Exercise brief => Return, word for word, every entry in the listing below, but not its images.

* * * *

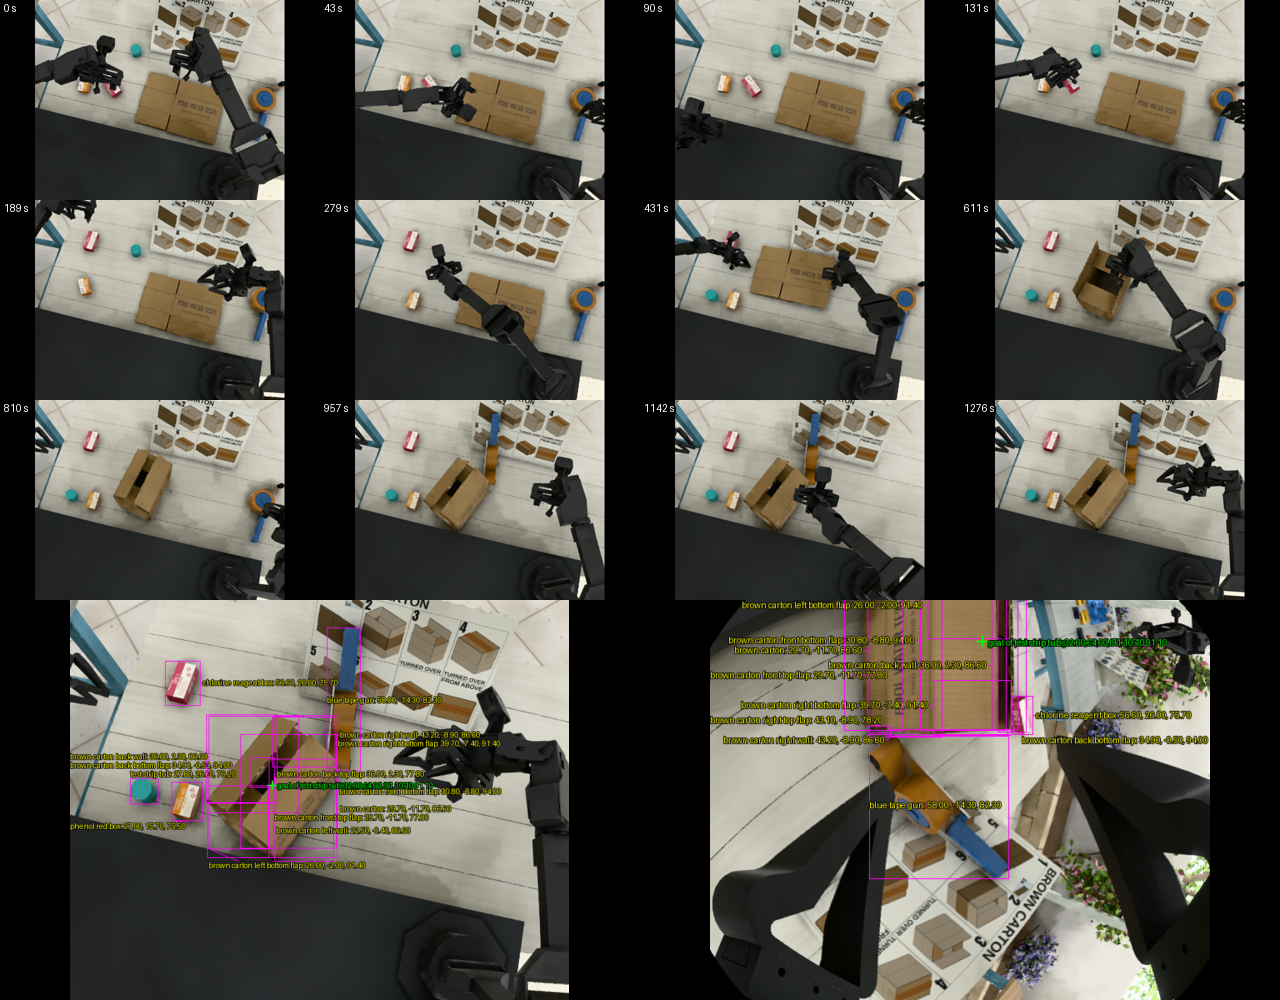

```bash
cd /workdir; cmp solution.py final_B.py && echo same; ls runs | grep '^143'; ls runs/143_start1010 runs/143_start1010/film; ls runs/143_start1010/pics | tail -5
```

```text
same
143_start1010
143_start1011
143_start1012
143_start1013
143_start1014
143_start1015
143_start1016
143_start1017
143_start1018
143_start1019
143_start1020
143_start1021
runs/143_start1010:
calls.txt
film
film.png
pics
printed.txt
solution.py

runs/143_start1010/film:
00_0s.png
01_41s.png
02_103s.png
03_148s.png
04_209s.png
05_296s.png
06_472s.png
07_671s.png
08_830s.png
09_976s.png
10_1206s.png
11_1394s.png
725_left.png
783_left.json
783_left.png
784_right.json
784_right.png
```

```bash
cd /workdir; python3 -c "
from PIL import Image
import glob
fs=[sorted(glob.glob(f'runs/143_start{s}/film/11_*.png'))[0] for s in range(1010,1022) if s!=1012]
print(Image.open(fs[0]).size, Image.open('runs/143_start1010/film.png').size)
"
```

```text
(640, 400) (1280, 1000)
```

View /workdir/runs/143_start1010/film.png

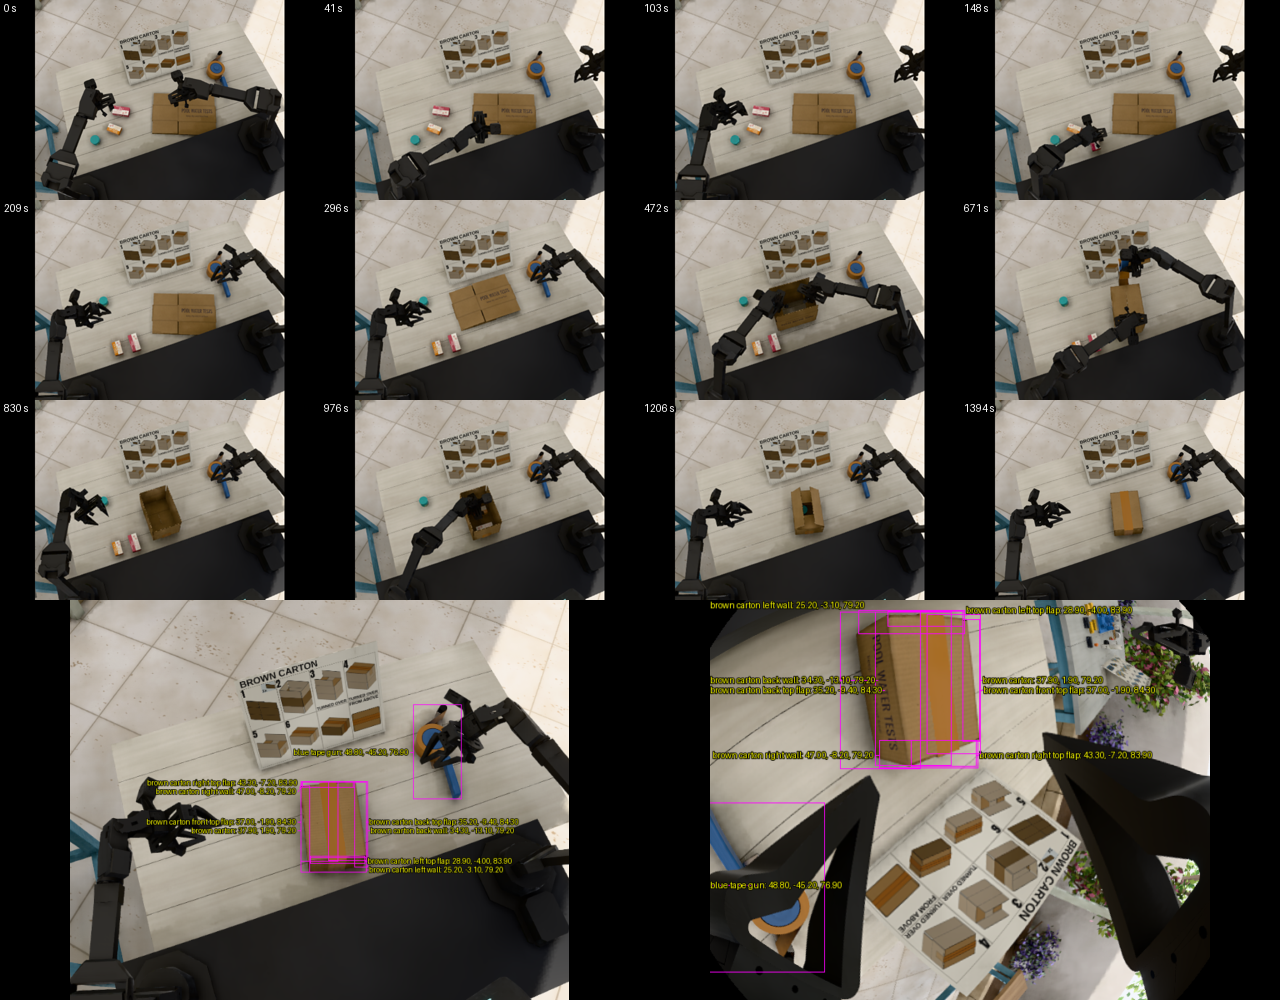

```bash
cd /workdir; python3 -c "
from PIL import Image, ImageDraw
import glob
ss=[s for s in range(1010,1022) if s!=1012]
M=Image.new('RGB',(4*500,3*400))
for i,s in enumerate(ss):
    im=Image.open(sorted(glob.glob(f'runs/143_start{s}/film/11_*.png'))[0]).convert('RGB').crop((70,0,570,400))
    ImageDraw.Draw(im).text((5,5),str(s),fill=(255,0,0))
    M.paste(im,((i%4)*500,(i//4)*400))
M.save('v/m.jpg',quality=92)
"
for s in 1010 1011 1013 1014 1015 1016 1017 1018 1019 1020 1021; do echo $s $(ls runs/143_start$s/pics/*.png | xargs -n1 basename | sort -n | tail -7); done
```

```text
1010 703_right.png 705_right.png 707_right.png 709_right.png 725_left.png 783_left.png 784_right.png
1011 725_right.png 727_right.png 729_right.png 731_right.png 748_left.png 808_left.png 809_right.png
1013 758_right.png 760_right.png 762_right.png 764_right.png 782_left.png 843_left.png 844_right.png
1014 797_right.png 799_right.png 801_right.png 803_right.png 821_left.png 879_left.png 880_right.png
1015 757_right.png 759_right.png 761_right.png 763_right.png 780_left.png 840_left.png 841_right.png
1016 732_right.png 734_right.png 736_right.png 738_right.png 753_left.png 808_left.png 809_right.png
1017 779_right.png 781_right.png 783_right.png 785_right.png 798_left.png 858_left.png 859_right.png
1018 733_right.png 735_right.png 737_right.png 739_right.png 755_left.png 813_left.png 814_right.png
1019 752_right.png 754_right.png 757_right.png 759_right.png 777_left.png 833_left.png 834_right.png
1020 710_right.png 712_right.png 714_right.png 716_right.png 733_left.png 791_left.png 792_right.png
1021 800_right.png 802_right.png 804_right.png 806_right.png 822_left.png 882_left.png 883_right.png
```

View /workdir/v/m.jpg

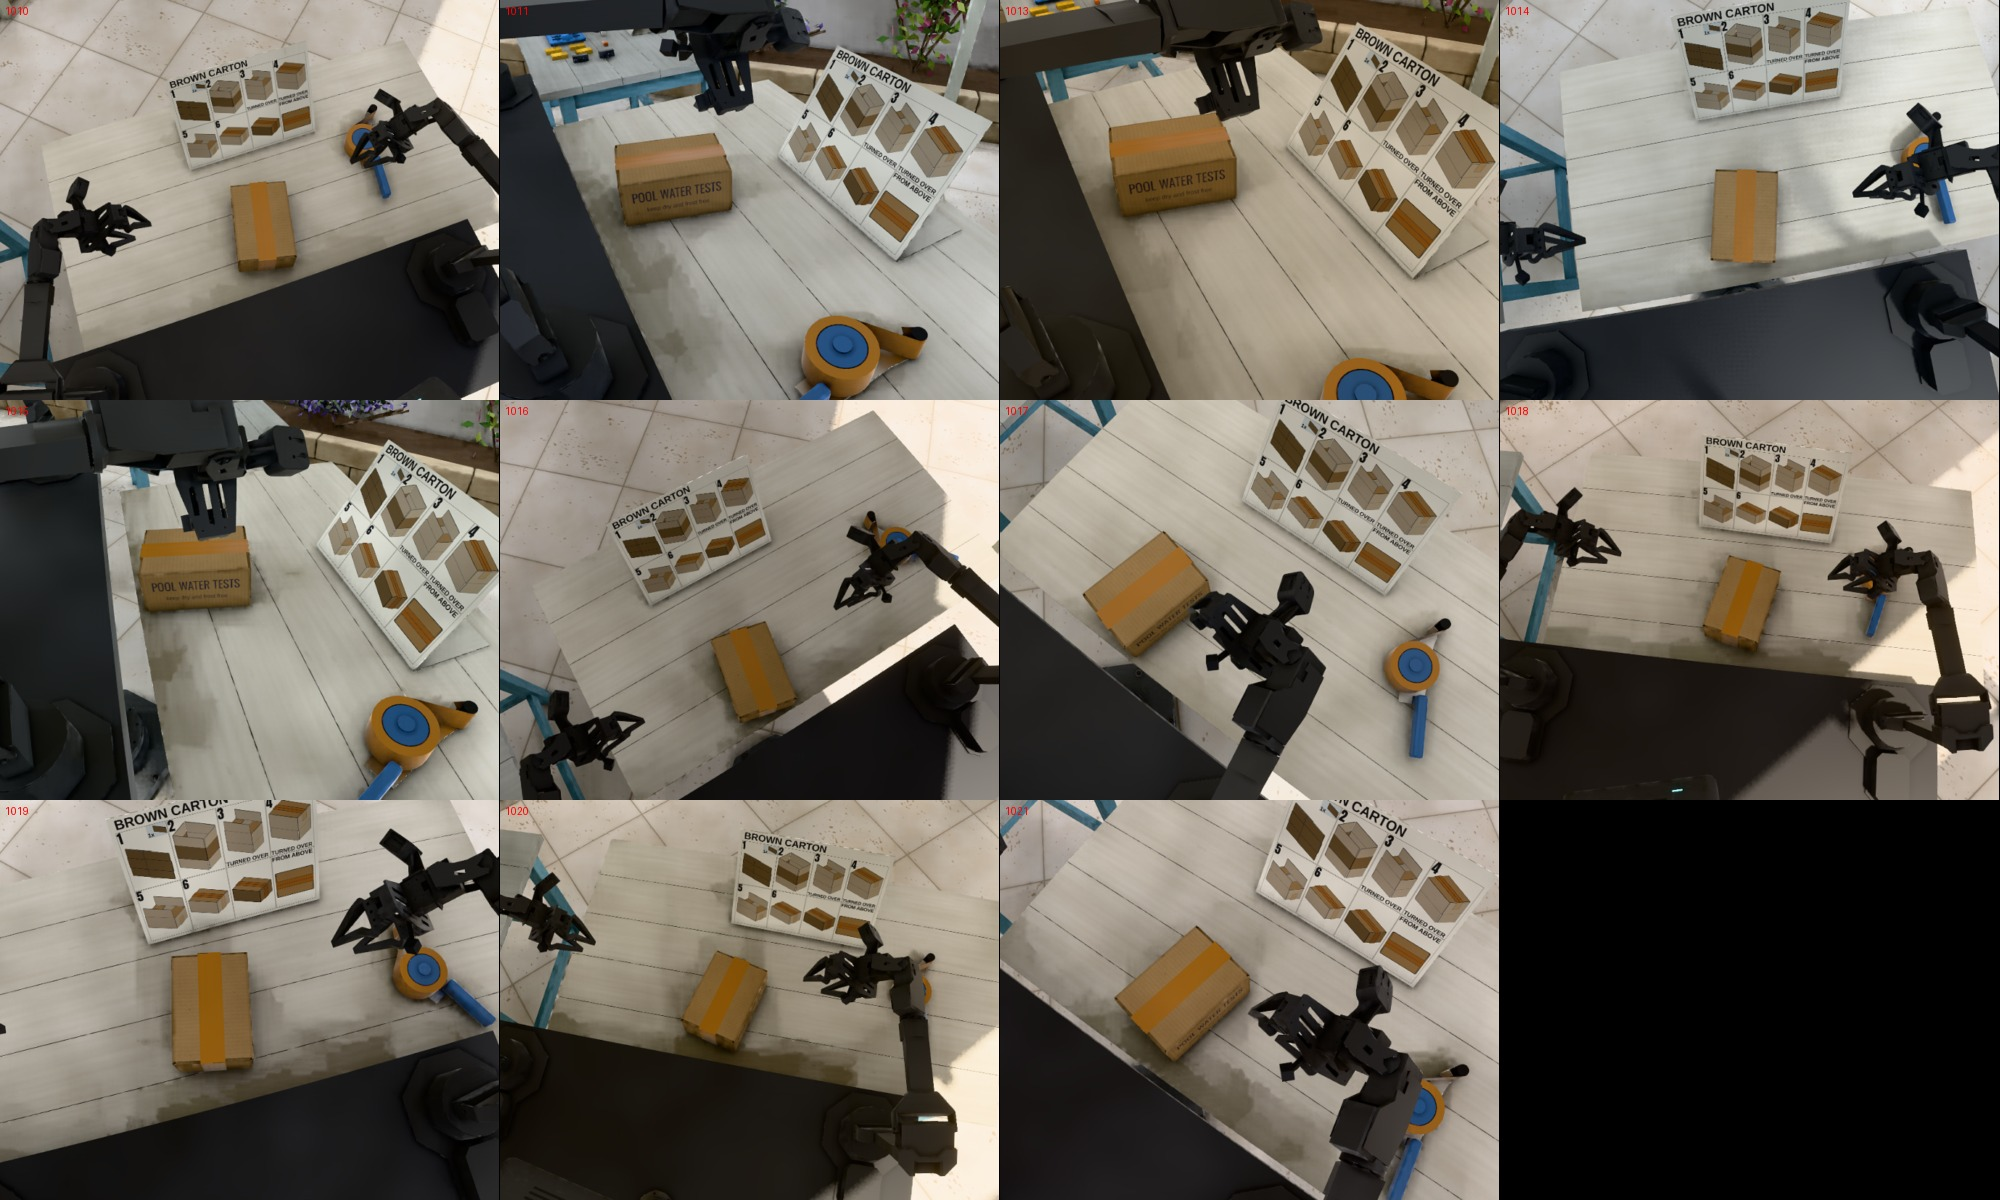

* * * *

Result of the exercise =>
```bash
cd /workdir; cmp solution.py final_B.py && echo same; ls runs | grep '^143'; ls runs/143_start1010 runs/143_start1010/film; ls runs/143_start1010/pics | tail -5
```

```text
same
143_start1010
143_start1011
143_start1012
143_start1013
143_start1014
143_start1015
143_start1016
143_start1017
143_start1018
143_start1019
143_start1020
143_start1021
runs/143_start1010:
calls.txt
film
film.png
pics
printed.txt
solution.py

runs/143_start1010/film:
00_0s.png
01_41s.png
02_103s.png
03_148s.png
04_209s.png
05_296s.png
06_472s.png
07_671s.png
08_830s.png
09_976s.png
10_1206s.png
11_1394s.png
725_left.png
783_left.json
783_left.png
784_right.json
784_right.png
```

```bash
cd /workdir; python3 -c "
from PIL import Image
import glob
fs=[sorted(glob.glob(f'runs/143_start{s}/film/11_*.png'))[0] for s in range(1010,1022) if s!=1012]
print(Image.open(fs[0]).size, Image.open('runs/143_start1010/film.png').size)
"
```

```text
(640, 400) (1280, 1000)
```

View /workdir/runs/143_start1010/film.png


```bash
cd /workdir; python3 -c "
from PIL import Image, ImageDraw
import glob
ss=[s for s in range(1010,1022) if s!=1012]
M=Image.new('RGB',(4*500,3*400))
for i,s in enumerate(ss):
    im=Image.open(sorted(glob.glob(f'runs/143_start{s}/film/11_*.png'))[0]).convert('RGB').crop((70,0,570,400))
    ImageDraw.Draw(im).text((5,5),str(s),fill=(255,0,0))
    M.paste(im,((i%4)*500,(i//4)*400))
M.save('v/m.jpg',quality=92)
"
for s in 1010 1011 1013 1014 1015 1016 1017 1018 1019 1020 1021; do echo $s $(ls runs/143_start$s/pics/*.png | xargs -n1 basename | sort -n | tail -7); done
```

```text
1010 703_right.png 705_right.png 707_right.png 709_right.png 725_left.png 783_left.png 784_right.png
1011 725_right.png 727_right.png 729_right.png 731_right.png 748_left.png 808_left.png 809_right.png
1013 758_right.png 760_right.png 762_right.png 764_right.png 782_left.png 843_left.png 844_right.png
1014 797_right.png 799_right.png 801_right.png 803_right.png 821_left.png 879_left.png 880_right.png
1015 757_right.png 759_right.png 761_right.png 763_right.png 780_left.png 840_left.png 841_right.png
1016 732_right.png 734_right.png 736_right.png 738_right.png 753_left.png 808_left.png 809_right.png
1017 779_right.png 781_right.png 783_right.png 785_right.png 798_left.png 858_left.png 859_right.png
1018 733_right.png 735_right.png 737_right.png 739_right.png 755_left.png 813_left.png 814_right.png
1019 752_right.png 754_right.png 757_right.png 759_right.png 777_left.png 833_left.png 834_right.png
1020 710_right.png 712_right.png 714_right.png 716_right.png 733_left.png 791_left.png 792_right.png
1021 800_right.png 802_right.png 804_right.png 806_right.png 822_left.png 882_left.png 883_right.png
```

View /workdir/v/m.jpg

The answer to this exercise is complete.